Am Columbusplatz angekommen zeigt Julia Girardi-Hoog Richtung Stadtentwicklungsgebiet „Neues Landgut“, wo einst Werkstätten der ÖBB waren. Hier werden bis 2026 rund 1.500 neue Wohnungen errichtet. Der Bildungscampus wurde bereits vorzeitig in Betrieb genommen, der Wohnbau wird sukzessive nachgezogen. Zwei Gassen, ein Platz sowie eine Promenade sind dort nach Frauen benannt, und das bewusst. „In Wien sind die meisten Straßen und Plätze nach Männern benannt“, erzählt Julia Girardi-Hoog und fügt hinzu, dass in Neubaugebieten aktiv versucht wird, dieser Ungleichheit entgegenzuwirken.
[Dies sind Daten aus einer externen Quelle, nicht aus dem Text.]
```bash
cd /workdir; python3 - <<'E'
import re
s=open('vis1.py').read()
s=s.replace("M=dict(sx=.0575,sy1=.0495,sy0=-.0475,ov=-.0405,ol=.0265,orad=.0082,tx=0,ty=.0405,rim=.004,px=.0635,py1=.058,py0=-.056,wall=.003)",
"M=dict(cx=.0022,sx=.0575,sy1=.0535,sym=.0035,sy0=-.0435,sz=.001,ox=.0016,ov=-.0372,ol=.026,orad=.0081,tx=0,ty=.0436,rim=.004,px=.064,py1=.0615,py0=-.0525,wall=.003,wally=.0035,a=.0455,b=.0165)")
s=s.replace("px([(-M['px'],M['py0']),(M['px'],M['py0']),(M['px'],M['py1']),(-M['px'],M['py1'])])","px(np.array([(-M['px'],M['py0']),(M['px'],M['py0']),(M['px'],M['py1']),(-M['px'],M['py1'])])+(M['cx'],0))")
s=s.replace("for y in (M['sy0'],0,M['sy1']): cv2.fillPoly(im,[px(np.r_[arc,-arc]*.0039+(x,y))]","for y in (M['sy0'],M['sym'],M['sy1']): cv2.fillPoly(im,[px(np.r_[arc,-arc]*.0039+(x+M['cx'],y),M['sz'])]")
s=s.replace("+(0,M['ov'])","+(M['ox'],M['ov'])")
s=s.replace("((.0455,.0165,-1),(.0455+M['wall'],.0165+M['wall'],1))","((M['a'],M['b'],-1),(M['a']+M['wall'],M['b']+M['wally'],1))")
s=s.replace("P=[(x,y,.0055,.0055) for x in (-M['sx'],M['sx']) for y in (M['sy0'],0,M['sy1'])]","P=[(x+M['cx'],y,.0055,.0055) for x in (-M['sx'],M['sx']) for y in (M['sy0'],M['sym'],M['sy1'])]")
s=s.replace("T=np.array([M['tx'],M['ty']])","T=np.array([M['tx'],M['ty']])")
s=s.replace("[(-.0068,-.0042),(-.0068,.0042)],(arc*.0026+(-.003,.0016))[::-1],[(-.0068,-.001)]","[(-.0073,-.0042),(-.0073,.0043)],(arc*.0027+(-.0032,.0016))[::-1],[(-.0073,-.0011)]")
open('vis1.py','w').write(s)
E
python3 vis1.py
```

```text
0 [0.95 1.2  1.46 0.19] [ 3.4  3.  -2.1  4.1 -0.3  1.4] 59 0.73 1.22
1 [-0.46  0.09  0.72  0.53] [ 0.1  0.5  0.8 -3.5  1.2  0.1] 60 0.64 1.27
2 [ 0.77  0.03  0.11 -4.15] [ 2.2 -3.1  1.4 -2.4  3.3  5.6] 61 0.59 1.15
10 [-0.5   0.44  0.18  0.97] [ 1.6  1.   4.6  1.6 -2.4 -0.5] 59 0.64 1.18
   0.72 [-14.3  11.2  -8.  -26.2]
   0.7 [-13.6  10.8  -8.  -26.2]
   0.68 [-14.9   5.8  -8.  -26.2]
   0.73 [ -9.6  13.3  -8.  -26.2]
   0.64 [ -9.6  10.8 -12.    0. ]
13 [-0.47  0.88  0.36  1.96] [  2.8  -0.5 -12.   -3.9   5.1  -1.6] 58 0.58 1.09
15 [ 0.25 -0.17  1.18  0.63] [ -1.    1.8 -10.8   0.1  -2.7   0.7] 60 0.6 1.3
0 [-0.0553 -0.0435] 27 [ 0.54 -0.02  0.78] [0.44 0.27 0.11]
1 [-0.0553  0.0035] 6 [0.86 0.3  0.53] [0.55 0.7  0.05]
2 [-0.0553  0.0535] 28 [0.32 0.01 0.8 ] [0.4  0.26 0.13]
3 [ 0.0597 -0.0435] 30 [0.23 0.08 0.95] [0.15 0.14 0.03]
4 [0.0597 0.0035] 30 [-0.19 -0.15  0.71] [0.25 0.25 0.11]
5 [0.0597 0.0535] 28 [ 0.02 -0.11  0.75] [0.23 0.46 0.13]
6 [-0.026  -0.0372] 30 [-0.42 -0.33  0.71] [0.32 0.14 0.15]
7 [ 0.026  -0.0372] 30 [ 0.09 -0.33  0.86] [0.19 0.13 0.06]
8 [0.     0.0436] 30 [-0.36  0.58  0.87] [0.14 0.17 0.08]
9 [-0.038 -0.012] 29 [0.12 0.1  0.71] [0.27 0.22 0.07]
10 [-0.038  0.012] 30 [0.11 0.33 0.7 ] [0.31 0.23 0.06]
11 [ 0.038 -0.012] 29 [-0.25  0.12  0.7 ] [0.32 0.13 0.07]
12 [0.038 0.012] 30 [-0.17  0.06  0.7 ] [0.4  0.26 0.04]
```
Denn auch die Benennung öffentlicher Straßen und Plätze ist ein zentrales Element für eine geschlechtergerechte Repräsentation von Frauen im öffentlichen Raum. Zum Abschluss gab es für alle eine kleine, lokale Jause. Dieses Mal waren es Krapfen von der in Favoriten ansässigen Bäckerei Groissböck. Diese hat ihren Firmensitz in der Neilreichgasse, benannt nach einem Mann.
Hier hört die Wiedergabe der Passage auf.